Thursday, October 09, 2008

The Plunging Baltic Dry Index And The Dangers Of Using Forward PE!

And the Baltic Dry Index plunged yet again!

Other postings on the Baltic Dry Index:

1. Views On Current Weakness On Baltic Dry Index
The Collapse of the Baltic Dry Index
Goldman Downgrades Bulk Shippers!
Baltic Dry Index Keeps Falling!
Baltic Dry Index Stages Strong Rebound!
Baltic Dry Index Set For Strong Recovery???
Baltic Dry Index Plunges To Seven Month Lows!
The Baltic Dry Index Keeps On Plunging!
Baltic Dry Index Continues To Plunge

This morning I read a good passage loaded on Seeking Alpha on investing in the baltic dry index. It's a short investing lesson, a rather important investing lesson on using forward PE.

Anyway here is the article.

Never enough lessons on forward P/E, especially for cyclicals. On Tuesday, dry bulk shipper DryShips (DRYS) hit an all-time low of $21.8, down from a peak of $120, and down from the $64 back when Barron's called the Buy on the stock. Everyone is wrong at times, and being wrong for decent reasons is fine. But in a previous post in April, we outlined that we mostly took issue with Barron's completely missing some of the most important issues with dry bulk commodities transportation stocks such as DRYS, and worst of all arguing for the stock given a very low forward P/E, which was completely ridiculous given that the bulk shipping industry is prone to earnings swings of +/-80% within short, unforeseeable periods of time. The below was our previous excerpt from Barron's:

  • Global trade might slow this year, but it will come back eventually, and DryShips' profits -- and shares -- should move up over the long term, even if 2008 growth turns out to be lower than Wall Street expects. At its recent quote of 64, DryShips stock was trading at a price/earnings ratio of 3.5 times consensus analyst earnings estimates of $18.18 a share this year and about 5 times the $12.22 forecast for 2009. DryShips also trades at a more than 50% discount to its peers, although rivals generally seek long-term contracts, which are less volatile.

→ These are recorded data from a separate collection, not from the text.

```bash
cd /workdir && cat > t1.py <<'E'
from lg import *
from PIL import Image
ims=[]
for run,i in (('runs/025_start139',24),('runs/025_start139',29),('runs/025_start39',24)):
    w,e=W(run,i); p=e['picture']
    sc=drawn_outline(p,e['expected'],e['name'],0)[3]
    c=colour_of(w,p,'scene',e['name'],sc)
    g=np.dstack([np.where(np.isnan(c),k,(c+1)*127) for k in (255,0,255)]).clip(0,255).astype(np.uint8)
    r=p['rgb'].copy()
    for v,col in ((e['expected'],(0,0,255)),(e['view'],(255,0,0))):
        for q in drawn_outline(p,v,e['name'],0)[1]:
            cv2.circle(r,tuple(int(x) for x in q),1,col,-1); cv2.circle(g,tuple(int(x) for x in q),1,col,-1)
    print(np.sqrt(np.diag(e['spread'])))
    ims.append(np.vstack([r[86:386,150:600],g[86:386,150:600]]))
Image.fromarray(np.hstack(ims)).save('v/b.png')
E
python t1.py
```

And then our following criticism.

  • This article fails to mention that dry bulk spot rates are extremely volatile and forecasting where they will go is subject to massive room for estimation error, even for industry veterans. Thus forward P/E can be very deceptive and is a silly way to look at the companies. Last year Clarksons research surveyed a large collection of readers to forecast where rates would go in 2007 and EVERYONE was wrong by a large margin. (they spiked massively) They can also spike massively downward in the same fashion... If forward earnings ends up being 80% lower, which historically isn't a crazy notion at all if you look at a rate chart, your P/E will be 5x what you thought it was. Thus using forward P/E is pretty silly given its forecast error range is so wide as to be near meaningless.